Dr. Clarke's research is concerned with the verification of distributed systems and requirements engineering. Recently she has been investigating applying software engineering technologies to detect errors and vulnerabilities in complex processes in domains such as healthcare, scientific workflow, and digital government. She is also involved in several efforts to increase participation of underrepresented groups in computing research.

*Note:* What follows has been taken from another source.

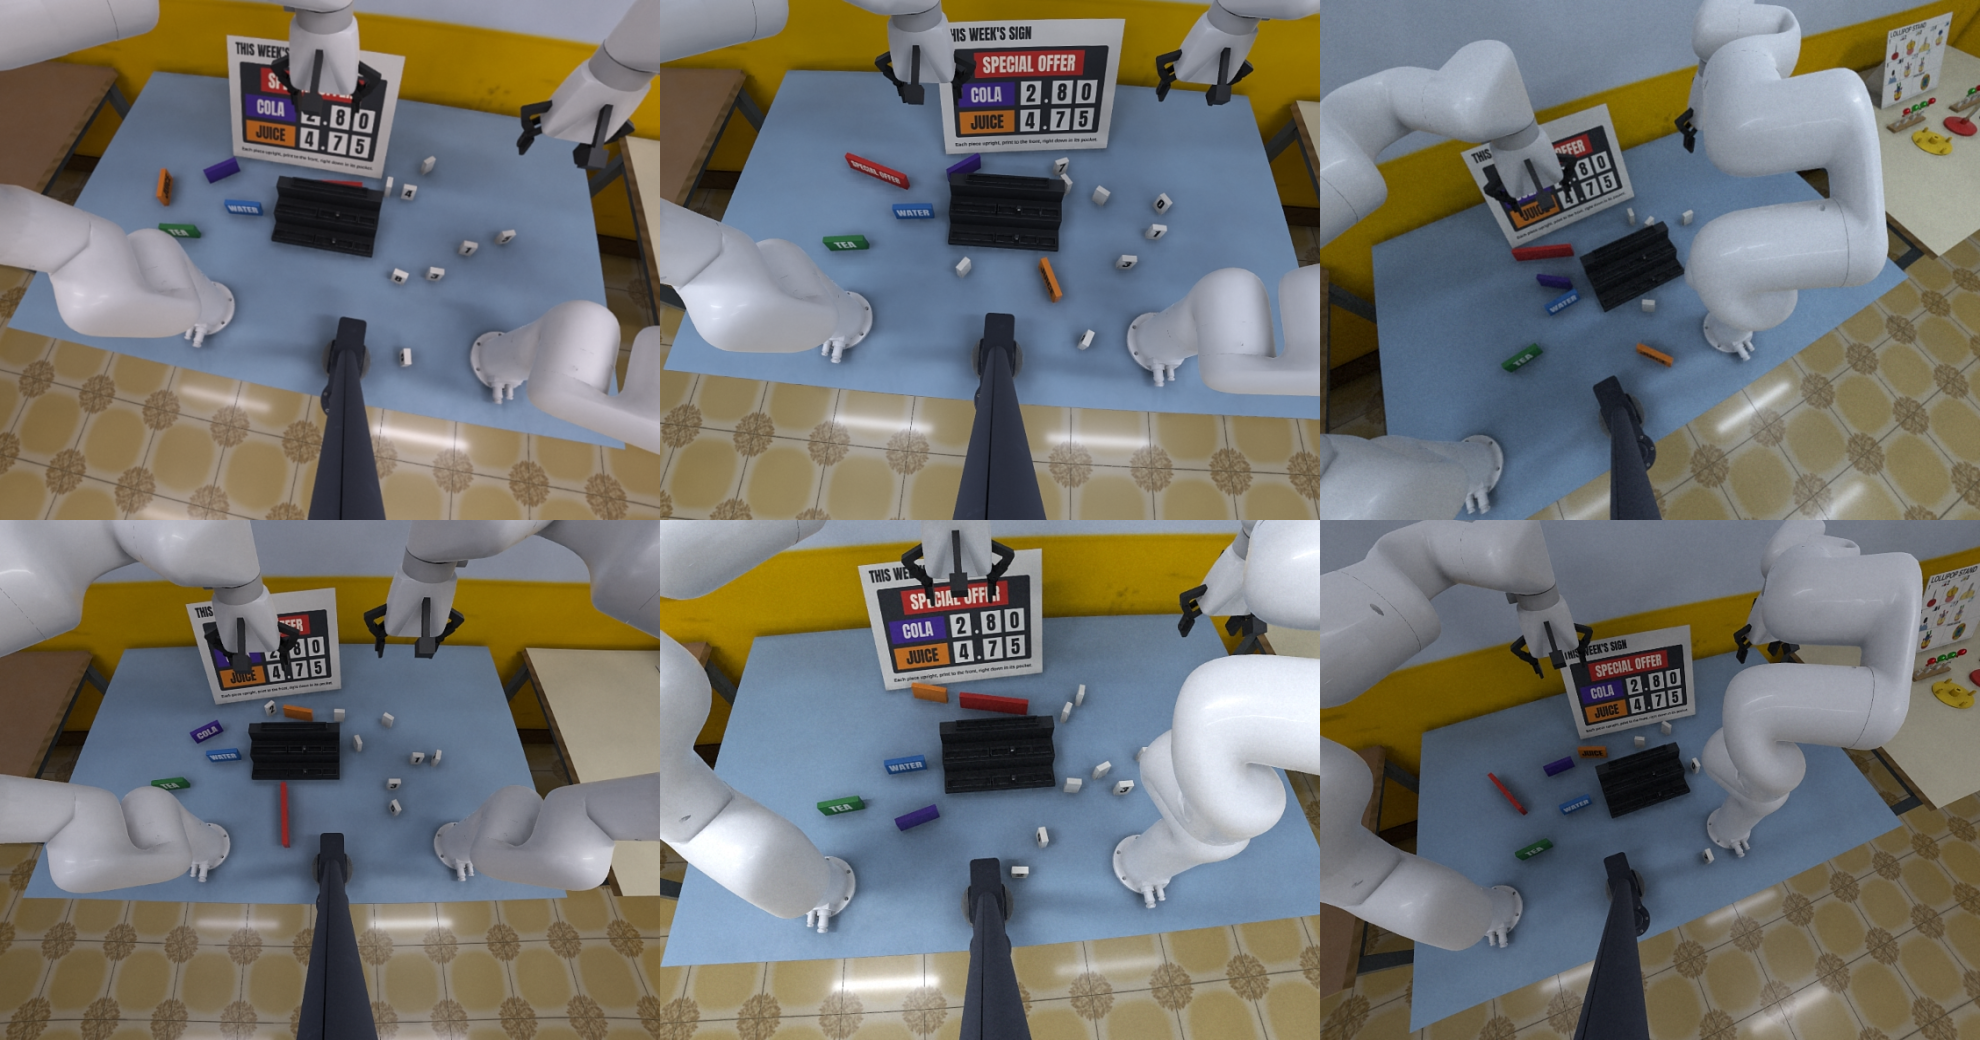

Program Analysis: Then and Now — Abstract

Program analysis techniques have played an important role in improving the verification and testing of software systems. In the early days of software engineering, the research community was very naïve, expecting to find "the solution" to the software engineering crisis. Without the ability to conduct extensive evaluation, this often led to ideological wars. Increased computing power, open source systems, and more research maturity has led to a renaissance in program analysis research. This talk will overview some of the major accomplishments in program analysis that are feeding this revitalization, describe some of the past hurdles that researchers faced, and discuss some of the current impediments and opportunities.

Chandra Boyaparti, Sarfraz Khurshid, Darko Marinov photoChandrasekhar Boyapati, Sarfraz Khurshid and Darko Marinov

Chandrasekhar Boyaparti, Google; Sarfraz Khurshid, University of Texas at Austin; Darko Marinov, University of Illinois at Urbana-Champaign

2012 Impact Award — Abstract

At ISSTA 2002, three Ph.D. students published the paper "Korat: Automated Testing Based on Java Predicates", which won one of the first ACM SIGSOFT Distinguished Paper awards. This year, the paper wins the ACM SIGSOFT Impact Paper Award. In this talk, we recount the motivation behind our research, the ideas presented in the paper, and some influence it had on software testing during the last ten years. We also reflect on our experience of leading a research project as Ph.D. students.